Opinião
Meritocracia
A obsessão pelo risco zero da vida roubou-nos a dignidade
As narrativas dominantes do medo levaram-nos a todos os dias repetir palavras que quase rimam com distanciamento.
Tal como numa novela distópica, a obsessão pelo risco zero da vida roubou-nos a dignidade, a liberdade e agora está a dar uma sova na esperança.
Escavou um abismo entre nós que, e só talvez, as próximas gerações terão a oportunidade de cobrir com uma ponte, se lhe deixarmos os materiais.
A desinformação é tal que em vez de polarizar a sociedade, a fragmentou em mil pedaços, matando a empatia e promovendo a inimigos pessoas que ainda há pouco se davam bem.
Desde a classe política aos médicos instagramáveis e aos famosos especialistas, todos têm falhado à excepção de uma coisa: confundir os “civis” que, pelo menos em Portugal, têm mansa e construtivamente aceite todas as boas e más resoluções, porque assim somos e seremos.

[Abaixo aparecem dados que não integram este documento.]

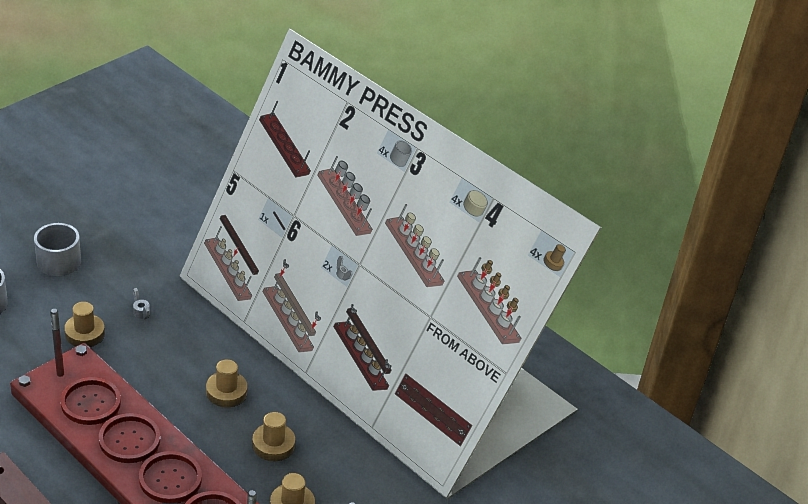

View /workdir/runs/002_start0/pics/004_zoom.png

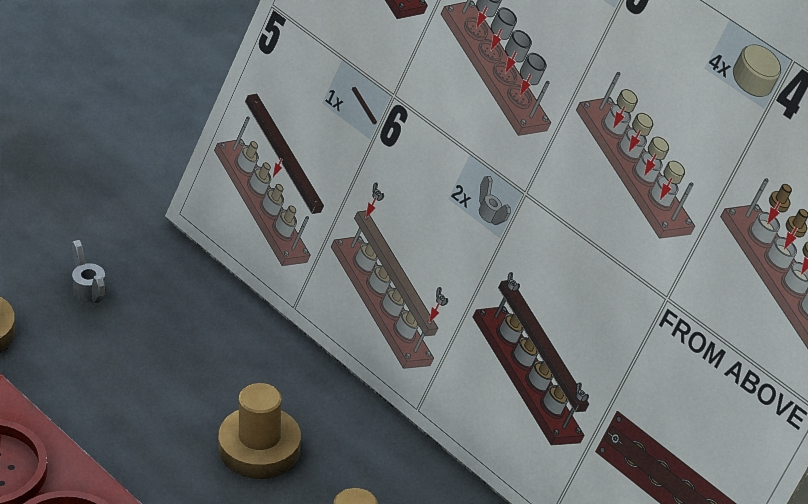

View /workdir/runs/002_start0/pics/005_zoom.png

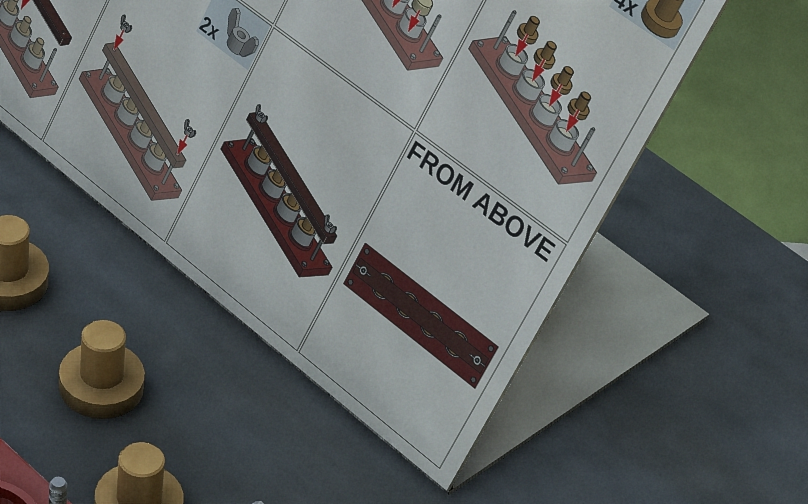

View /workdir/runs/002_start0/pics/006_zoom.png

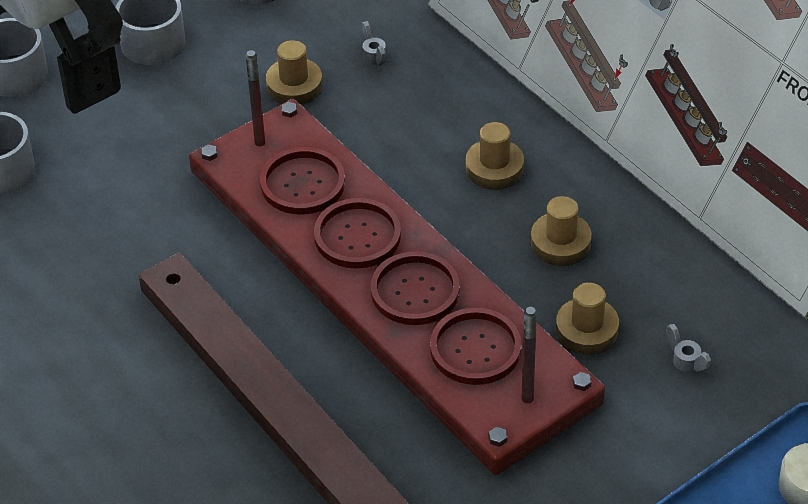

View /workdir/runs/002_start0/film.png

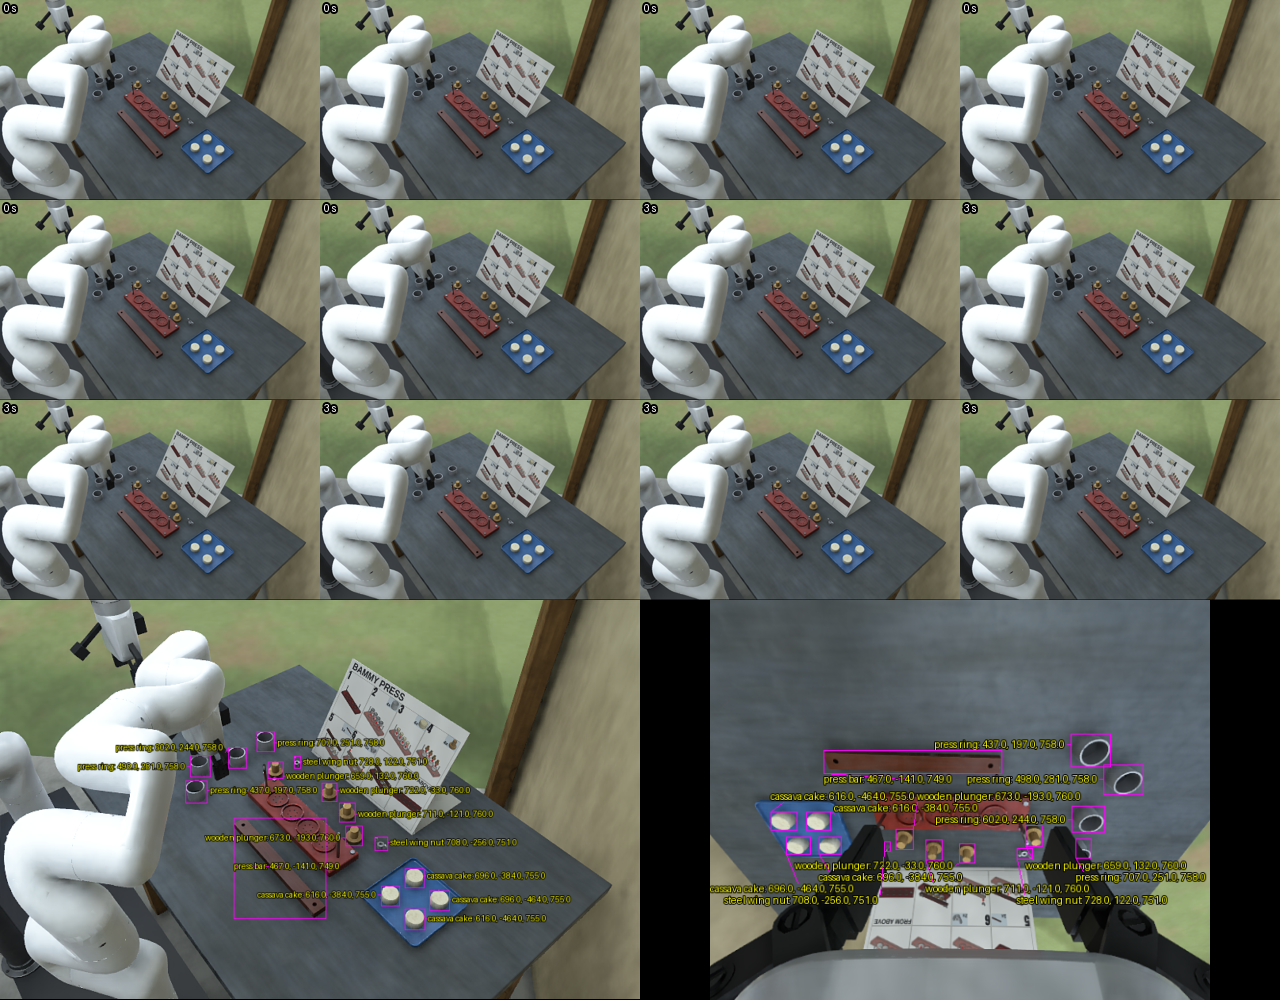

Tal como antes de Copérnico, as pessoas não sentindo a Terra a girar e observando apenas o Sol a levantar-se e a pôr-se, julgavam que era ele que girava à nossa volta; o aumento de casos, as variantes, o apocalipse, estão cada vez mais difíceis de digerir, tanto que as mortes diminuíram, as hospitalizações idem, e não se vêem zombies a cuspir gosma pela boca na rua.
Mesmo assim, não se desaperta o laço da garganta nem se alivia o caos que é coisa garantida.
Muitos dos portugueses até andam a mudar o chip (mas cuidado que a Dr.ª Graça Freitas está à espreita com a zaragatoa), e saem às ruas para viver, essa coisa horrível, com ou sem Covid, antecipando aquilo que acontecerá (assim a DGS o permita), que é convivermos com coisas que nos podem matar, como os automóveis, a poluição, o tabaco, o cancro, as drogas.
A meras semanas de outra eleição com a probabilidade do PS continuar a governar, muita gente anda a escrever ou a dizer: “temos o que merecemos.”
Pergunto eu : o que fizemos para merecer isto?